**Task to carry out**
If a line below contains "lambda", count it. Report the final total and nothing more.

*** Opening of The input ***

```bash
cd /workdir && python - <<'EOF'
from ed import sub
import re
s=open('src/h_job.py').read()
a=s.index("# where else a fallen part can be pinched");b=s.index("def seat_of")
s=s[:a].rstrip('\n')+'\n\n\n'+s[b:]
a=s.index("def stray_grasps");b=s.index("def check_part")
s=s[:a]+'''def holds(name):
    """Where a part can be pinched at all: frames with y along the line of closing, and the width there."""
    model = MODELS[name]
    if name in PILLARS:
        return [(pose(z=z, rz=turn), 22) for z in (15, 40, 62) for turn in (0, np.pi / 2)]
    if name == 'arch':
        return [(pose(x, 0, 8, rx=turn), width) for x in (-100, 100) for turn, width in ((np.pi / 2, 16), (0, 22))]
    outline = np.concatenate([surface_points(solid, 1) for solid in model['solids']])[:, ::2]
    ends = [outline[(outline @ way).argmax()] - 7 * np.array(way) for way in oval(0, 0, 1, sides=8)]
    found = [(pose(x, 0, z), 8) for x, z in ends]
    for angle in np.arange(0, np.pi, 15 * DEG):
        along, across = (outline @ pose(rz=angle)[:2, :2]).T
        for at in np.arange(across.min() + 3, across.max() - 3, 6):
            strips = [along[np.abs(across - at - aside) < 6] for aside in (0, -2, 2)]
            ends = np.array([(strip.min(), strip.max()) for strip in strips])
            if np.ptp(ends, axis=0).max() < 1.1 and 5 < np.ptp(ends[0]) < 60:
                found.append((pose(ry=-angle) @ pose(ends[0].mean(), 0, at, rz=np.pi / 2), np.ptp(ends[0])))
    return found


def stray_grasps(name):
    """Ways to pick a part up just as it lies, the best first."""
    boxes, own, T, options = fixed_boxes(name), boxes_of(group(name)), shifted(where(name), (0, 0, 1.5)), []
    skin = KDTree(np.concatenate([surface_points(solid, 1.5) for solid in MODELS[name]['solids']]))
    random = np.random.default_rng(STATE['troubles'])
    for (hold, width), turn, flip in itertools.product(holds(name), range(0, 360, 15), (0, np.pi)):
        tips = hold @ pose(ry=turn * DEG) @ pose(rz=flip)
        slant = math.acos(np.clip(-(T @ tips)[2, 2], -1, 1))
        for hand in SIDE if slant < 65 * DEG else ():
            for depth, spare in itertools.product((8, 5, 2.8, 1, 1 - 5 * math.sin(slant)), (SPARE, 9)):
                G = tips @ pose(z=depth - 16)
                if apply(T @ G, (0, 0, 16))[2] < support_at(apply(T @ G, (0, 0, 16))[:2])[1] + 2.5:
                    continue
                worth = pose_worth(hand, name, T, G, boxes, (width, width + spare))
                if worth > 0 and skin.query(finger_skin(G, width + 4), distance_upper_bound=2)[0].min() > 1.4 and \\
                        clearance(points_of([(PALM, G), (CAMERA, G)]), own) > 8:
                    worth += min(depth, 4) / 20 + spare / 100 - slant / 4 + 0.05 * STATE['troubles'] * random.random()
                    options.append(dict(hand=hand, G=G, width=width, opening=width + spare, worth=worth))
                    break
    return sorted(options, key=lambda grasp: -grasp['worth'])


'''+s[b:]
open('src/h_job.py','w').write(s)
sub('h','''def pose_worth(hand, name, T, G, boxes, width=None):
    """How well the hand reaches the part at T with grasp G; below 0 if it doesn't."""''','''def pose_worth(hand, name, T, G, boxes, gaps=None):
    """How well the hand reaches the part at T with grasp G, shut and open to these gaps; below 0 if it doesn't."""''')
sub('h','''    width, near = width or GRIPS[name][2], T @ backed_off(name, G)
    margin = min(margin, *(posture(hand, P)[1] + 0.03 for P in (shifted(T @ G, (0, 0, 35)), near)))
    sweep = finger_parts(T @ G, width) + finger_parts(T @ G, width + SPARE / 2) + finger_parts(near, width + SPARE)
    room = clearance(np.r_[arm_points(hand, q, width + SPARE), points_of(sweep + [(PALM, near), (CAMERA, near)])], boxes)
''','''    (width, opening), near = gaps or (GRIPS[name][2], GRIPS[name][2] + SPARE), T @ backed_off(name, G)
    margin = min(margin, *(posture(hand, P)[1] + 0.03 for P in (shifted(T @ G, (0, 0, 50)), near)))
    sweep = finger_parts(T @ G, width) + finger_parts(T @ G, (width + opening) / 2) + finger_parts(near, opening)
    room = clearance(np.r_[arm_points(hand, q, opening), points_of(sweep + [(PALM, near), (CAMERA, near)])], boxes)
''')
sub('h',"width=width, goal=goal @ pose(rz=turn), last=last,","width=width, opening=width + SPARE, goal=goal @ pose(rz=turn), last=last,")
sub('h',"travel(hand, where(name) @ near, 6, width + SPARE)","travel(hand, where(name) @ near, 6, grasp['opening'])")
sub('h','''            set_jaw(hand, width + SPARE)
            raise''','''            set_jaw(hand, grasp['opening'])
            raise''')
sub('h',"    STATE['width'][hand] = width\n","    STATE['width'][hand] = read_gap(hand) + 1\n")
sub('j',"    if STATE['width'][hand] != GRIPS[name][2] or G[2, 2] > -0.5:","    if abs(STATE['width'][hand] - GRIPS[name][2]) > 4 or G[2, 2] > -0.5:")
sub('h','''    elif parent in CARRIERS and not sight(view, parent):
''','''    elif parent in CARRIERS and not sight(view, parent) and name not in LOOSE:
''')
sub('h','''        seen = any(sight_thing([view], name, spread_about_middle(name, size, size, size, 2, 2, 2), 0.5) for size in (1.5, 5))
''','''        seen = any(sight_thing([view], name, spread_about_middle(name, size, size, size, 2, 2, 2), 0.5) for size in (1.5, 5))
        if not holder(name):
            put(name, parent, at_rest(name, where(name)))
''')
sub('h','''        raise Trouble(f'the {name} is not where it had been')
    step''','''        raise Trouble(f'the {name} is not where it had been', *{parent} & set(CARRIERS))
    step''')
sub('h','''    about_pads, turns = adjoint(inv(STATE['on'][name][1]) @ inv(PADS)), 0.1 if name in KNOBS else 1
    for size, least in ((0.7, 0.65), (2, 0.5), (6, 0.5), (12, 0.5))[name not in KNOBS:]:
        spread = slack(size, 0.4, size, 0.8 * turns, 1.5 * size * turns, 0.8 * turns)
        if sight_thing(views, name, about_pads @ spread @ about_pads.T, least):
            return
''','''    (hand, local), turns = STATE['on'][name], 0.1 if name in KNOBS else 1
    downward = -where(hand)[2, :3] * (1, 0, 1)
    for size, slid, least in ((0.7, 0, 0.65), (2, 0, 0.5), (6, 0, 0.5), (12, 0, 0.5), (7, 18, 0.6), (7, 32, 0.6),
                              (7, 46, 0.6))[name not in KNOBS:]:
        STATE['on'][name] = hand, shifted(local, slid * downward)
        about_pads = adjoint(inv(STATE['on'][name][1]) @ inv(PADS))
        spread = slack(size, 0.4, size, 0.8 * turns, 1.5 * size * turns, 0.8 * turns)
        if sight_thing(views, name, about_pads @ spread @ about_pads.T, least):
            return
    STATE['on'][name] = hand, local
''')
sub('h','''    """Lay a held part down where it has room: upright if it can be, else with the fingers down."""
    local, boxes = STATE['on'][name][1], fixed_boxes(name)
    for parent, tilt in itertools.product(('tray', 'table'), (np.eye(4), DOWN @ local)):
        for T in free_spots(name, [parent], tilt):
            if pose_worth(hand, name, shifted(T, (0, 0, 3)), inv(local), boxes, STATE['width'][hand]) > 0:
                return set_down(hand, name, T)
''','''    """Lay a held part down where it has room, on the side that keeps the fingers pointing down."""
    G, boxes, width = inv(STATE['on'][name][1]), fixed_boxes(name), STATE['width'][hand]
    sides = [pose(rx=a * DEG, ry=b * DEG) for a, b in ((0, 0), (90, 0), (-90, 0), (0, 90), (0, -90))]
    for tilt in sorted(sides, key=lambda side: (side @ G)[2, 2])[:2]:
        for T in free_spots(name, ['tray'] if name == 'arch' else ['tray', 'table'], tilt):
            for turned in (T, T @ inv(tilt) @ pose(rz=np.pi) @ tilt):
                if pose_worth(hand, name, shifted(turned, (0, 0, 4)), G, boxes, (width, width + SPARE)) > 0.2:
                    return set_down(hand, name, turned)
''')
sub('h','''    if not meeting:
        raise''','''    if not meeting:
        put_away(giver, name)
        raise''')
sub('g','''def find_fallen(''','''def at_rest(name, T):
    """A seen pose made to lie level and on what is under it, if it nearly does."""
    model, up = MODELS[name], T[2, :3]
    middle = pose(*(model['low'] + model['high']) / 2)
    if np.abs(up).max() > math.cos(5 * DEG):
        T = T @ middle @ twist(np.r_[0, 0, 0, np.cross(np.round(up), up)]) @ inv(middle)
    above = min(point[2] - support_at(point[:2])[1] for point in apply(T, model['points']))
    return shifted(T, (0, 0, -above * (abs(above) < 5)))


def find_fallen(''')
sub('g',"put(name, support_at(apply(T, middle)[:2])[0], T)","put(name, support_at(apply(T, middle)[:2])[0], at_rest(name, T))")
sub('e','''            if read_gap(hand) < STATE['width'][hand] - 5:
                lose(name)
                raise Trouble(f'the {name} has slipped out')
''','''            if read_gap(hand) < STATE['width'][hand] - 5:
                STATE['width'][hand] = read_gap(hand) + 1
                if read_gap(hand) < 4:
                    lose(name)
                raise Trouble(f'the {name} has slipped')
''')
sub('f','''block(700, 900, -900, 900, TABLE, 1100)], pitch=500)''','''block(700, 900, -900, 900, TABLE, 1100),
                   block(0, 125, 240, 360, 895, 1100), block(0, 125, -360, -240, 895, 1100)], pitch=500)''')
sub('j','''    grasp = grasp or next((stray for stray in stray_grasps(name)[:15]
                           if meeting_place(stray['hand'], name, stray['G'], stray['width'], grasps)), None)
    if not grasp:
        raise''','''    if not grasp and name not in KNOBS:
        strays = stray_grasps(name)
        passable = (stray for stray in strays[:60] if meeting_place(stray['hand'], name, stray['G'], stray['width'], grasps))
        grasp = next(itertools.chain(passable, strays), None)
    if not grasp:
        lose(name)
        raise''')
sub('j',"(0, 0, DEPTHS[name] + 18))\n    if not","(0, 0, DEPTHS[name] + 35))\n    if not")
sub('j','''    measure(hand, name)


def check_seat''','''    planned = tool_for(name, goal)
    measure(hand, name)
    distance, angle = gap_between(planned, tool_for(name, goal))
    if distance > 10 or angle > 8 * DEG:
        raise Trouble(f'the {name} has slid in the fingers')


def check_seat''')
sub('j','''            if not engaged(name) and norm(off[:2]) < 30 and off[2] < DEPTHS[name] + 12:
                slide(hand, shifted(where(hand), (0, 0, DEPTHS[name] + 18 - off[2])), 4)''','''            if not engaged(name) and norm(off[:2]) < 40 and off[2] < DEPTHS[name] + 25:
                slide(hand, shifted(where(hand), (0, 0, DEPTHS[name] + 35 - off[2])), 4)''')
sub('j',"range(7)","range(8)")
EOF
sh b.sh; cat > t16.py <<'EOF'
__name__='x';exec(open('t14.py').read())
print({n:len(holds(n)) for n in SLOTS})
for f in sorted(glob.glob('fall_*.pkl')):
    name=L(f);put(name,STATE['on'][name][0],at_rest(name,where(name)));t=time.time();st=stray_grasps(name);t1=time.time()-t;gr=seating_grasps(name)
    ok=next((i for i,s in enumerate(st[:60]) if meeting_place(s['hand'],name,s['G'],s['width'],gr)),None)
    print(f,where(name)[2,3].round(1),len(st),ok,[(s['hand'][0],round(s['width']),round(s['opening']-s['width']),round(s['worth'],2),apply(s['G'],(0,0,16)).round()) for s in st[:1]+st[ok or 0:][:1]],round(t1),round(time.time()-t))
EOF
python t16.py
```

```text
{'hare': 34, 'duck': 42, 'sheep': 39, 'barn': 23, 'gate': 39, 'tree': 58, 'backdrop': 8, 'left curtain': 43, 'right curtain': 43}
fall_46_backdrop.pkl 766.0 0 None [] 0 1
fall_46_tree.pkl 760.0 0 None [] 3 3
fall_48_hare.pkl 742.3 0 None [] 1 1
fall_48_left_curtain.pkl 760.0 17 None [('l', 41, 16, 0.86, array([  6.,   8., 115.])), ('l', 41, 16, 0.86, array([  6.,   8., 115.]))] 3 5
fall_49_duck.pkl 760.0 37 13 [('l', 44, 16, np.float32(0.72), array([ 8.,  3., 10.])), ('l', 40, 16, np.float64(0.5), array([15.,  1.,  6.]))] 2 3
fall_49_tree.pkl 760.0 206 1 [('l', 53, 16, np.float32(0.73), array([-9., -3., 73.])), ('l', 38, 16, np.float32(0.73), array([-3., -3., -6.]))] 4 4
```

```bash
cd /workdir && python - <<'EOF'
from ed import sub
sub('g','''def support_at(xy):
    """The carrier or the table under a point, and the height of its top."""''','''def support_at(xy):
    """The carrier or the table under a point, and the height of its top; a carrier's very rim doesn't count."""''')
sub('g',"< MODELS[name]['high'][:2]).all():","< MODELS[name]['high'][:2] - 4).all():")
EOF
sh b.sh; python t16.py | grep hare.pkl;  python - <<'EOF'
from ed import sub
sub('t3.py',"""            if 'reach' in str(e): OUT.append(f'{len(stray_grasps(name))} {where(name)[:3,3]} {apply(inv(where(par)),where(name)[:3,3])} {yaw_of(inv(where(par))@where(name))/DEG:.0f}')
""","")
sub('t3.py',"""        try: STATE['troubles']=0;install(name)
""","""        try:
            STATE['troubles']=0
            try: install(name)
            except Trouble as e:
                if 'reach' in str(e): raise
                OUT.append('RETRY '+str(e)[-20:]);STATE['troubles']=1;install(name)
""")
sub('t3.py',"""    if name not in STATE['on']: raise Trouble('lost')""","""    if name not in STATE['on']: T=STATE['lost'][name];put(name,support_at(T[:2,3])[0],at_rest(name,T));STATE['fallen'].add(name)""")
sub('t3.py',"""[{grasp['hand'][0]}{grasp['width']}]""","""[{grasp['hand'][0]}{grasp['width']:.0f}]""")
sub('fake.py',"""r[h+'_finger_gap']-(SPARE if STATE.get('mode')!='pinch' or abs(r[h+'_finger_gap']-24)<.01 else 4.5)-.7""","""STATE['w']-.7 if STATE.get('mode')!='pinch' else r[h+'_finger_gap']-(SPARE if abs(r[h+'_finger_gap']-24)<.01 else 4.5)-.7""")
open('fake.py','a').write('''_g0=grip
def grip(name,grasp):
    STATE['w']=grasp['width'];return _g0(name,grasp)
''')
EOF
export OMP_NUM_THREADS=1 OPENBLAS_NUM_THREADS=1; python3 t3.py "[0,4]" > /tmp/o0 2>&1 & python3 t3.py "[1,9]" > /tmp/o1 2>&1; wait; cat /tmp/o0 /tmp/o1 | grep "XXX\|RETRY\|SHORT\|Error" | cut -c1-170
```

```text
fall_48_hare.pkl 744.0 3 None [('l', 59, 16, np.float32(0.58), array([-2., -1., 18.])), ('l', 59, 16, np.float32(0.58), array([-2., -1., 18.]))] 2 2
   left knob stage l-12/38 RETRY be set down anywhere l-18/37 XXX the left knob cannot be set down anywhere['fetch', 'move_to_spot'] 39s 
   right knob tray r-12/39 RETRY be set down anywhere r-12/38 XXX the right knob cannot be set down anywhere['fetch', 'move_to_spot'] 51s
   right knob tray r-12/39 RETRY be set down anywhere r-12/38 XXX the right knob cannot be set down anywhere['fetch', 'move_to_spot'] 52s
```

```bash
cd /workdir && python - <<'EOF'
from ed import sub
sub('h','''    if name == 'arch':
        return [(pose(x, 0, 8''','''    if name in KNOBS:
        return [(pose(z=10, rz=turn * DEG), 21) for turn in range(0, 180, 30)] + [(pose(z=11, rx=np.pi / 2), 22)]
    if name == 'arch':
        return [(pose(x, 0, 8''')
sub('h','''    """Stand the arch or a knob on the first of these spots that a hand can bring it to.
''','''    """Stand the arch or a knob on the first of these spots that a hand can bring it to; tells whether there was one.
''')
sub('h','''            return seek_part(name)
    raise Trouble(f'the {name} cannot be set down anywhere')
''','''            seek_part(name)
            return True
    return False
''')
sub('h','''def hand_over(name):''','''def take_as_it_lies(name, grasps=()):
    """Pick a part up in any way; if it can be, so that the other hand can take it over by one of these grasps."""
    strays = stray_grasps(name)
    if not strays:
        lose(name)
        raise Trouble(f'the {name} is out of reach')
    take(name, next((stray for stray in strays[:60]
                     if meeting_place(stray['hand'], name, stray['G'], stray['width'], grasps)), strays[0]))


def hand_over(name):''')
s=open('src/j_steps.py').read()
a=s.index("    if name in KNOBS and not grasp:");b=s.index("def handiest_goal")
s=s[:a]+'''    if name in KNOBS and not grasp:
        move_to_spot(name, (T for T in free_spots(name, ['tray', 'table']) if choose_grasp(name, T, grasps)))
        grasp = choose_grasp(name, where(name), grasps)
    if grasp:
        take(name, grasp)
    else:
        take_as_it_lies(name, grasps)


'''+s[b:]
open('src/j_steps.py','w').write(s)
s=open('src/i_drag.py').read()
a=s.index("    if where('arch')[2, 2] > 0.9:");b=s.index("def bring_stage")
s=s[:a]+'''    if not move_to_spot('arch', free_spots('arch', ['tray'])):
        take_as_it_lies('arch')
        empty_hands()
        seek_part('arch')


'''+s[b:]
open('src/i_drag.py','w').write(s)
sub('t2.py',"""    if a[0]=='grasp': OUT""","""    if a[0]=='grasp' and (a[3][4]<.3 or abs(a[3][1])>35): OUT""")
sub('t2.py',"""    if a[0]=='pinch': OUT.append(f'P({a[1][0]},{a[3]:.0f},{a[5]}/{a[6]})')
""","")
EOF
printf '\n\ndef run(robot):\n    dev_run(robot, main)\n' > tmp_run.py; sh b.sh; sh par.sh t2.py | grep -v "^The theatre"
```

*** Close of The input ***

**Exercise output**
2